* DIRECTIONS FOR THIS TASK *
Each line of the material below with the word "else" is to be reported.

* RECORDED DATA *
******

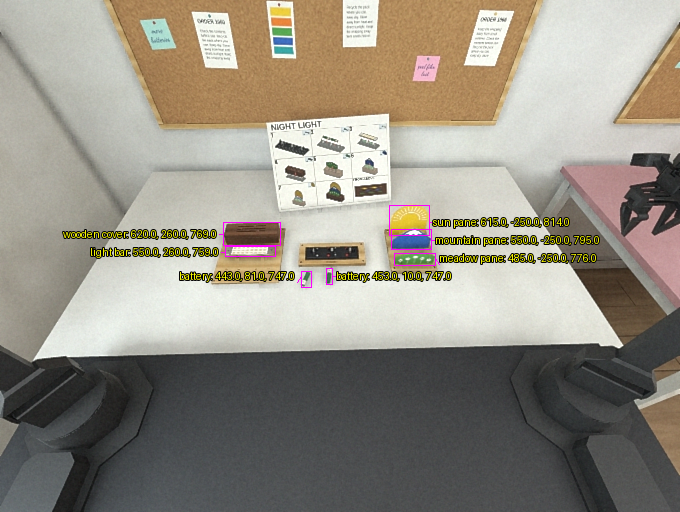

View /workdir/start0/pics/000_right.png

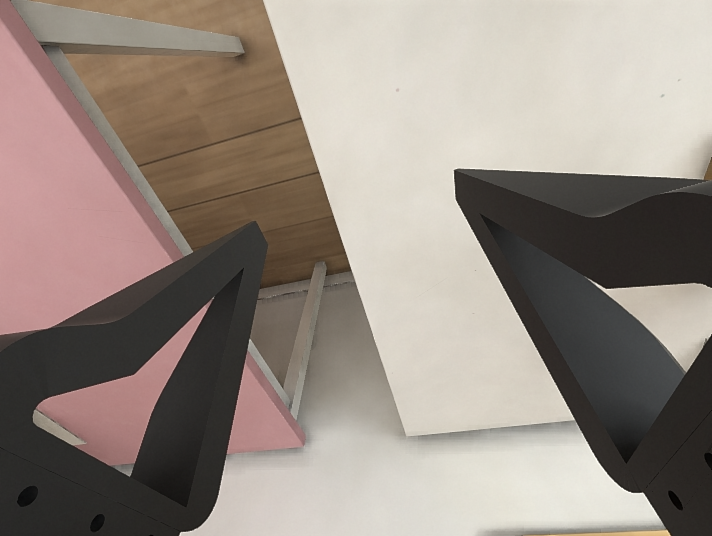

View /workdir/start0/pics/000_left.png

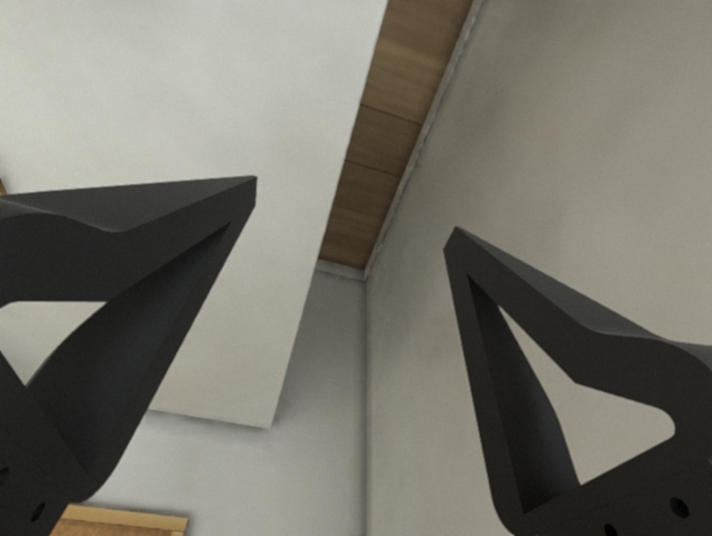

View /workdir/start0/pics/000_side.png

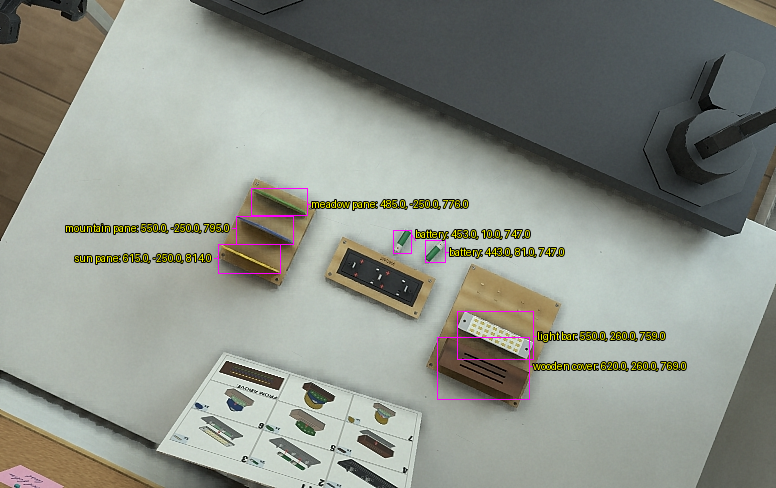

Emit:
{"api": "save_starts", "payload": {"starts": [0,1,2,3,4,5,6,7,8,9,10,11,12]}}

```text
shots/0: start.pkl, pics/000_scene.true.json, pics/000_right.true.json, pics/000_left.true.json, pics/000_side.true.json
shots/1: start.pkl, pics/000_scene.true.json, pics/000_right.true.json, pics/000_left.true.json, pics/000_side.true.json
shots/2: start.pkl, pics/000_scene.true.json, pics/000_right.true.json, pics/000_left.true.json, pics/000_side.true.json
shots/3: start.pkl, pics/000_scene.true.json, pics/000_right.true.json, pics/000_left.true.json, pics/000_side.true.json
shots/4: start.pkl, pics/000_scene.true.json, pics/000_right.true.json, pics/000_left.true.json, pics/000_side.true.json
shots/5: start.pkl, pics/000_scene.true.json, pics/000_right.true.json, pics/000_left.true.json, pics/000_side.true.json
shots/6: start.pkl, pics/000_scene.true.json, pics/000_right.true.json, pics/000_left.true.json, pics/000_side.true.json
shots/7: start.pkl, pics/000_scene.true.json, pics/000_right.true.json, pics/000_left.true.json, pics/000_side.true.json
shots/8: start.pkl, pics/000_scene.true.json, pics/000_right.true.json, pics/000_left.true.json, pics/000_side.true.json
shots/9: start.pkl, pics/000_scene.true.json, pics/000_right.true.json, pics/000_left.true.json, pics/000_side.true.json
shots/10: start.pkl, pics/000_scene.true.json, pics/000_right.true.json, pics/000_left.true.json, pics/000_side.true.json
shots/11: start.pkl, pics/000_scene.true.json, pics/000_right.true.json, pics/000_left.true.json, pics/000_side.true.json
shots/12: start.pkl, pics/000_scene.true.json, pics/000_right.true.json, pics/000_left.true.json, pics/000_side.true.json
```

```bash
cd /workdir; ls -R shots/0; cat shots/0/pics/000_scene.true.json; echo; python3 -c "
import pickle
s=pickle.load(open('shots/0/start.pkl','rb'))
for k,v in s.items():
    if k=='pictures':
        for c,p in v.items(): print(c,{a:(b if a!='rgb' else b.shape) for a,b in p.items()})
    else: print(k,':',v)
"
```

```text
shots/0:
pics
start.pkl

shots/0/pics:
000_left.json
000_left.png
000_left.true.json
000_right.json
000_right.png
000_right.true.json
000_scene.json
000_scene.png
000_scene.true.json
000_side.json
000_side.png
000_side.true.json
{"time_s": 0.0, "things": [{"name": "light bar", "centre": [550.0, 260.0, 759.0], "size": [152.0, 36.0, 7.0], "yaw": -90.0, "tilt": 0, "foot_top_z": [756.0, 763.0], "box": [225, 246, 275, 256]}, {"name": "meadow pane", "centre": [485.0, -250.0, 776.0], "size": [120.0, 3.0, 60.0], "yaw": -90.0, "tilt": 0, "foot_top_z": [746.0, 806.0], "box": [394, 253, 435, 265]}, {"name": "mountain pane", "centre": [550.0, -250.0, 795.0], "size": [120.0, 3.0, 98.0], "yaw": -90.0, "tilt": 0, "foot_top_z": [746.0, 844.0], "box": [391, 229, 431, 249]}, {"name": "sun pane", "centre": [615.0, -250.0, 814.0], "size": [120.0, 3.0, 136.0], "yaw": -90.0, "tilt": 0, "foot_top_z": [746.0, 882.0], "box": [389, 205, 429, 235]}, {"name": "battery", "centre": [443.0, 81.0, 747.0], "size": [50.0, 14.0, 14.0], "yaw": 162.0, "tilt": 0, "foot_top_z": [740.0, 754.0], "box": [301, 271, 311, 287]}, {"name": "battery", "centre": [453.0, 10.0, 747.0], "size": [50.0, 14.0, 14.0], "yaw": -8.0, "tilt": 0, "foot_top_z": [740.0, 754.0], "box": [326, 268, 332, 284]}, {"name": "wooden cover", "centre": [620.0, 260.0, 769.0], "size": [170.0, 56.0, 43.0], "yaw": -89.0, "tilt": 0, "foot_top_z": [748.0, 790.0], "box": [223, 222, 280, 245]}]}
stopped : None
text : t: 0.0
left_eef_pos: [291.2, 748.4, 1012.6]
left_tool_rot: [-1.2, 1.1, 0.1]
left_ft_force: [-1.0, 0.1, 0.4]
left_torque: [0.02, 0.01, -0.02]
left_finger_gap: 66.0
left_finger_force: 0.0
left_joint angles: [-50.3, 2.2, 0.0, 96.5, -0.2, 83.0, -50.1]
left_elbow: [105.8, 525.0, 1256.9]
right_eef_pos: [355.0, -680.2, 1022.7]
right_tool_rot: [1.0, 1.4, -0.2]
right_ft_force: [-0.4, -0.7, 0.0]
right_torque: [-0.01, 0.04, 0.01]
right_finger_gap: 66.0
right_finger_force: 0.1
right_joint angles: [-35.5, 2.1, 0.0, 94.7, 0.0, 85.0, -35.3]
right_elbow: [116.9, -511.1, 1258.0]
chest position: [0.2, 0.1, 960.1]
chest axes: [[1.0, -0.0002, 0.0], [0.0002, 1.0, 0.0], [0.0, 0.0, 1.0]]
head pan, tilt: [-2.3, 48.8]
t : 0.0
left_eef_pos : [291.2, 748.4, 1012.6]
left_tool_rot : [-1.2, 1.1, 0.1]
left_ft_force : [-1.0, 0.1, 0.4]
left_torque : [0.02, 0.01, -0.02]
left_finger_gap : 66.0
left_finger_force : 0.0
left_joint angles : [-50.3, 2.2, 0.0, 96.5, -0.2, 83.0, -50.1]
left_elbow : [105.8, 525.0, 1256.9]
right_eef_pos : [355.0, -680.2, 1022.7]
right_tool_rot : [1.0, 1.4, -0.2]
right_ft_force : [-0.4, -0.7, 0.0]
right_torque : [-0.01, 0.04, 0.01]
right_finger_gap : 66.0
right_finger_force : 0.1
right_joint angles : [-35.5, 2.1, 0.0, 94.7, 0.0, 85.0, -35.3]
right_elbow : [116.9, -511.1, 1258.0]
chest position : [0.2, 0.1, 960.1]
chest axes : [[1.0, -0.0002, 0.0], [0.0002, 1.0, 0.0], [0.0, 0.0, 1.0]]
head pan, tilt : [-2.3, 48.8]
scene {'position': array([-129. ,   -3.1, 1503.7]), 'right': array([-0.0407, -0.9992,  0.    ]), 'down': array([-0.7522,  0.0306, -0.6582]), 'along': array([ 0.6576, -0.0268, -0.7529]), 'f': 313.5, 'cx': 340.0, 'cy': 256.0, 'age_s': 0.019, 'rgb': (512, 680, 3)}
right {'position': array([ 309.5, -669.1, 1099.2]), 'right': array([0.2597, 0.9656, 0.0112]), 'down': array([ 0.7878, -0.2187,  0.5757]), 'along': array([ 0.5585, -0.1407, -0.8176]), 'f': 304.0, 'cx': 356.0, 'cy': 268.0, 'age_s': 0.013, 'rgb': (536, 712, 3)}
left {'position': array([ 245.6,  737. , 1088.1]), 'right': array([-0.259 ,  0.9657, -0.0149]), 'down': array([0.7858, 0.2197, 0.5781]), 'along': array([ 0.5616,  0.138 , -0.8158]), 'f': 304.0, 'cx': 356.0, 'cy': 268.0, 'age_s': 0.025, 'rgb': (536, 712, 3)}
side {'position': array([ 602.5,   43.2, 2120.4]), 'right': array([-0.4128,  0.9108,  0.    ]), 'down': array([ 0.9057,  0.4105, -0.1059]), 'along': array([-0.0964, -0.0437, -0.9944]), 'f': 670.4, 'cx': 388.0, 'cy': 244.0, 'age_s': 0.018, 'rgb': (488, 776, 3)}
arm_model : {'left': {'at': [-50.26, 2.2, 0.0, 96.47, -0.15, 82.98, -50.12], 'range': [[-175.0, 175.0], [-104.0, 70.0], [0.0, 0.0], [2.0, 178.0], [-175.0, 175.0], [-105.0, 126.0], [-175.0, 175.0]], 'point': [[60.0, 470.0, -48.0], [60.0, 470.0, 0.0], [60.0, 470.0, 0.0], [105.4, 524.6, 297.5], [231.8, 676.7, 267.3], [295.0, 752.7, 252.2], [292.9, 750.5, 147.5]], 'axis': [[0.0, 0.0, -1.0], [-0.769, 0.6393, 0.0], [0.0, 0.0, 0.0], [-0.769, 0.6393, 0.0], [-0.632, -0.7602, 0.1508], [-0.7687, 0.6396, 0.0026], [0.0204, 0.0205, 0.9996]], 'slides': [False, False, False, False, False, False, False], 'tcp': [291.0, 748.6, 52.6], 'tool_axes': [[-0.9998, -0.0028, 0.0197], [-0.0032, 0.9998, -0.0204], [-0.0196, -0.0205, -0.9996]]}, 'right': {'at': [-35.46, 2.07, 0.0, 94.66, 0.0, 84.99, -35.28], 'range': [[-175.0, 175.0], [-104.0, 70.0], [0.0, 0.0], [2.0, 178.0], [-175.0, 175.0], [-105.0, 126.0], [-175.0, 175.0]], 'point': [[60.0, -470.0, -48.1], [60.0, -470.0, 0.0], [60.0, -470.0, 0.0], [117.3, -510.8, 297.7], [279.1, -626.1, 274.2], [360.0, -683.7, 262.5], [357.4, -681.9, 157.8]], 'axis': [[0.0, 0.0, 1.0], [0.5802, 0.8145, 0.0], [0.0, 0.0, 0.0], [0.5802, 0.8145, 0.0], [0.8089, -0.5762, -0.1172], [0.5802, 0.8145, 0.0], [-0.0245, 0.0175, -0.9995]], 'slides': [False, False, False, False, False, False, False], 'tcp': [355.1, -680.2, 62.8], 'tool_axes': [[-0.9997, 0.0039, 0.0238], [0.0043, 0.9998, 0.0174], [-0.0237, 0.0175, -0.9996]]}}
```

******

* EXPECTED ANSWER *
        for c,p in v.items(): print(c,{a:(b if a!='rgb' else b.shape) for a,b in p.items()})
    else: print(k,':',v)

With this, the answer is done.